“It’s a bog body, of course, with the head very well preserved. There is extensive decomposition down the left side. The left arm has been amputated by the digging machinery but we’ve recovered it from near the spoil pile...” Behind the Professor, one of the workmen looked queasy, and scraped his hand down his trouser as if to rid it of something foul. “There are leather bindings across the torso, and at the wrists and ankles, so we’re probably looking at a ritual sacrifice.”
“Yes, yes,” the Professor interrupted. “All that would be obvious even to one of your undergraduates. Put the evidence in context. Describe the environment. What are the soil conditions?”
Clare waited before responding while an ambulance charged down the road, slowing and wailing its urgency when it reached the gawping crowd at the hedge. The policewoman wrenched her eyes off the corpse and spoke into her lapel radio. Clare was close enough to hear a burst of static and the tinny response. “RTA. Two casualties. Been there a while. Messy.”
Clare stared up at the road, wondering about the injured people as the ambulance was obscured behind Professor Eaton’s back. He’d turned away, muttering at the interruption. The pompous fool had come to an archaeological site in a tweed suit and bow tie. A bow tie, for heaven’s sake. She supposed it was part of the image of the eccentric academic he’d been cultivating since his last television appearance. That would also account for the shiny yellow Wellington boots and the black fedora hat. The rain had stopped but he’d thrown a long coat cloak-like over his shoulders and was carrying a walking cane, the very image of a 1930s academic supervising his minions in their fieldwork. He turned back to her as the sound of the siren faded downhill through the village.
“The soil conditions?” he prompted, pointing his cane at the body and waving it in circles to emphasise his question.
Clare squatted in the mud at the bottom of the trench, examining its oozing peat wall. They’d rigged a petrol-driven drainage pump to clear the water but the soil around her was saturated for several feet above the level of the body.
“There are several soil horizons. He’s lying in peat...”
“Of course, otherwise the humic acid would not have preserved the body.”
Clare looked up at him, eyes flashing her frustration. Eaton was definitely playing to the crowd. He was also standing quite close to the trench, far enough back to avoid breaking its walls, but looking down in a way that told her he was enjoying the view down her shirt.
“... although the top layer of soil looks like alluvial silt.”

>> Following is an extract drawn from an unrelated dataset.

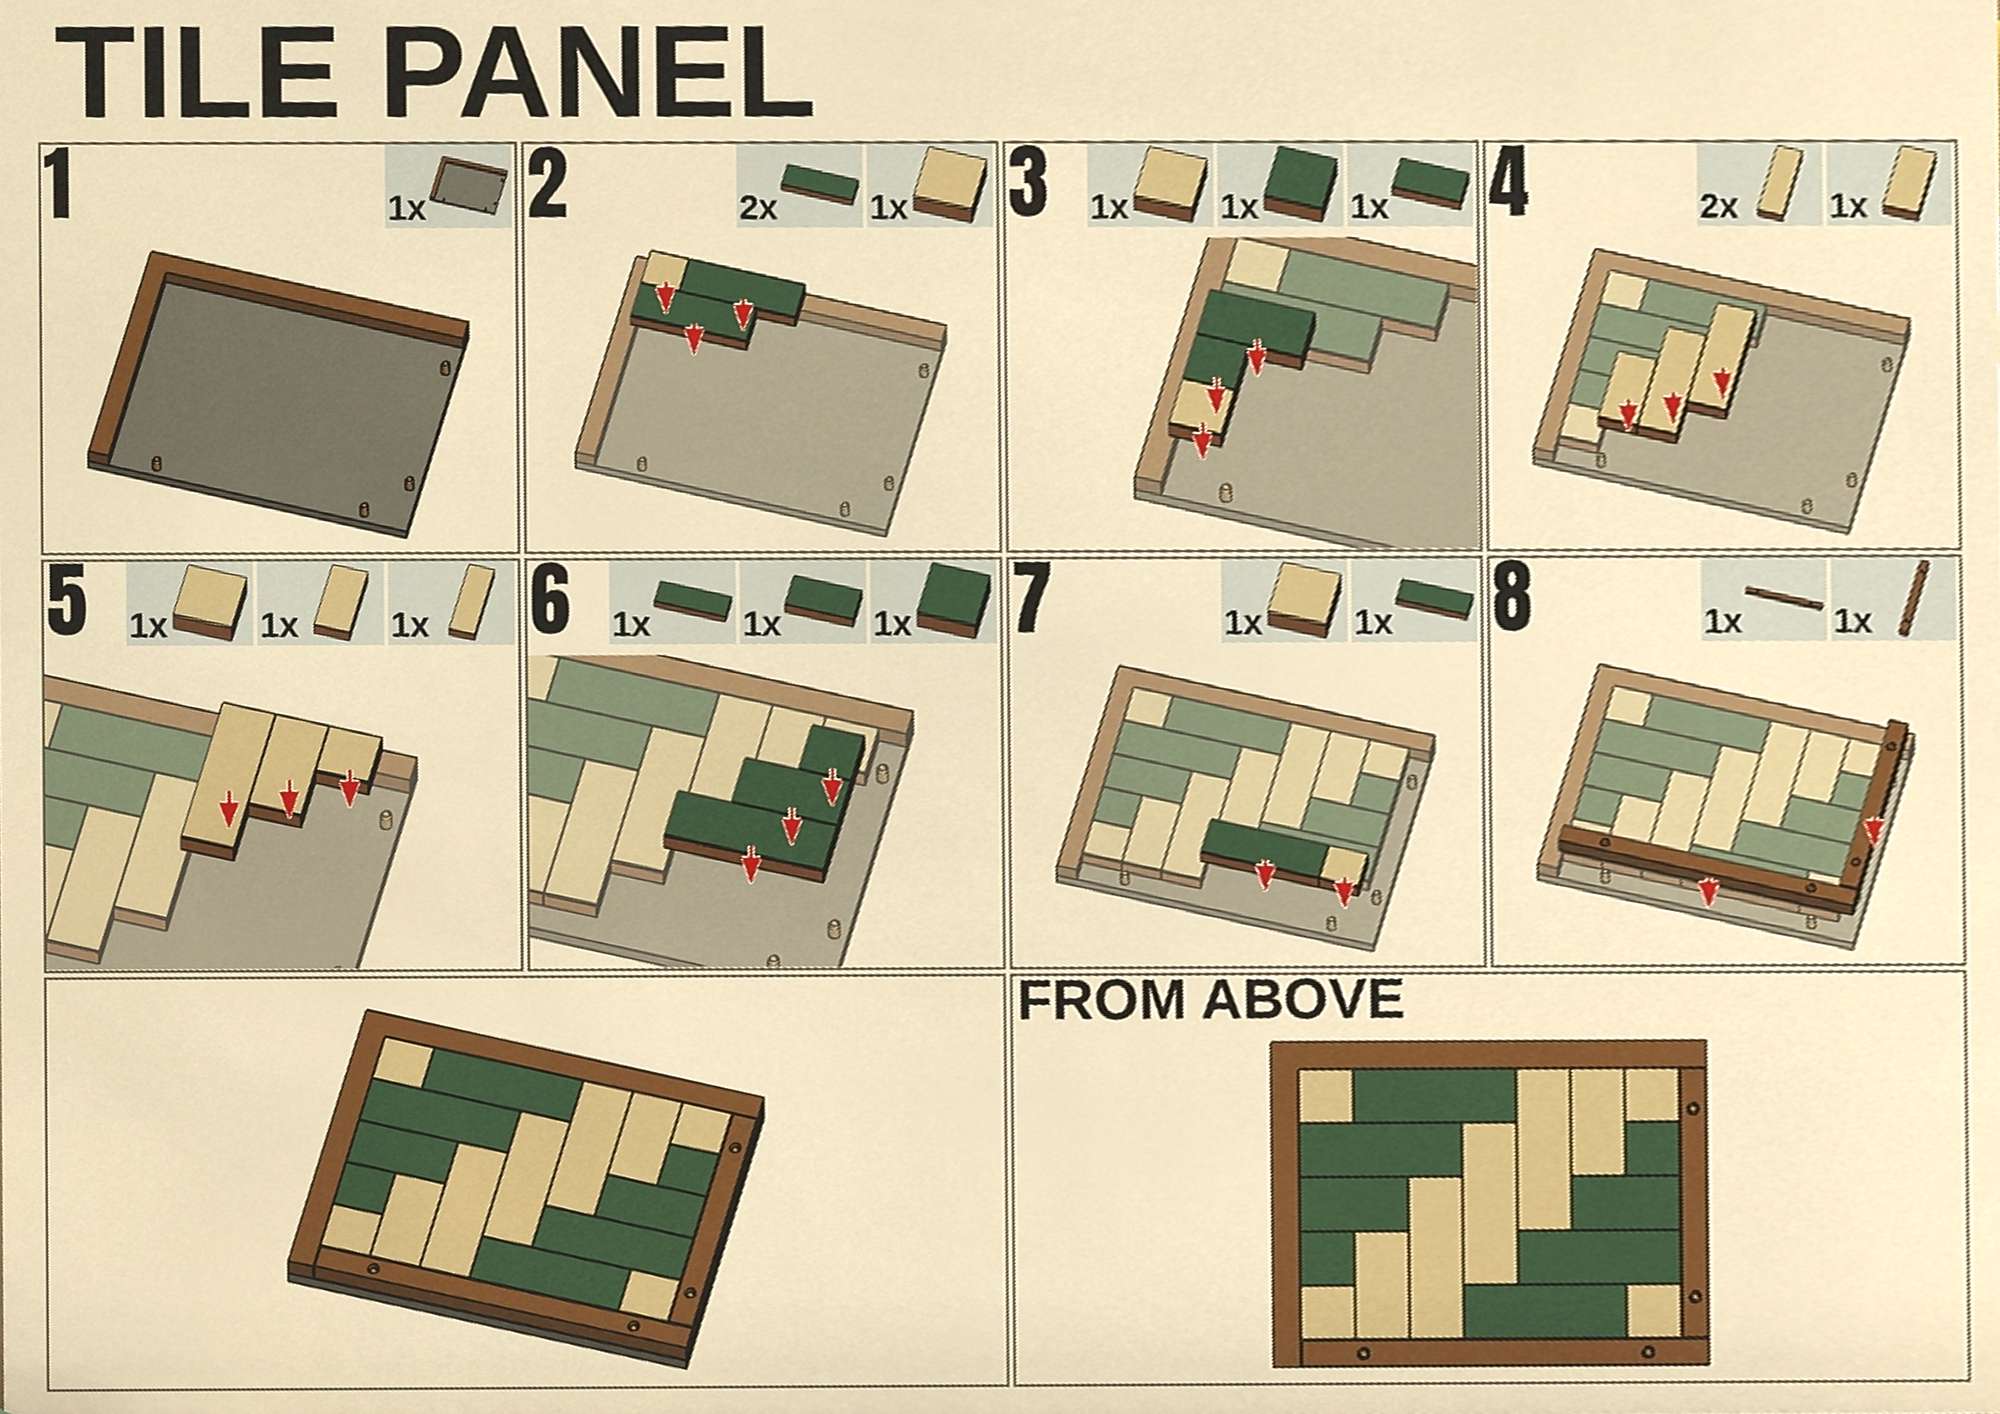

Clare twitched her anorak closed over her chest and stood up, grabbing at the edge of the trench for support as her vision spotted and a wave of dizziness hit her. For a moment she regretted missing her lunch in her dash to reach the site, but she’d needed to stake her claim to be the field leader. As soon as ME went, she’d buy a sandwich.
“Do you think the peat bog is natural?”
Clare pushed her glasses up her nose and looked round the basin, absorbing the landscape. Upstream from the mill, the bog filled the valley floor between steep, wooded hills. She guessed the woods were ancient, clinging to hillsides that had always been too steep to plough. It would be a good place to go walking or running, about as wild as you could find in rural England. She could imagine quiet, mossy places, the kind that inspired you to pause and inhale a mighty peace.
“Doctor Harvey?”
Clare took a couple of deep breaths, blinked away the last of the light-headedness and focused on the immediate surroundings. Here, by the mill, it looked as if some prehistoric landslip had pinched the valley into a wasp waist, forming marsh above and open valley below.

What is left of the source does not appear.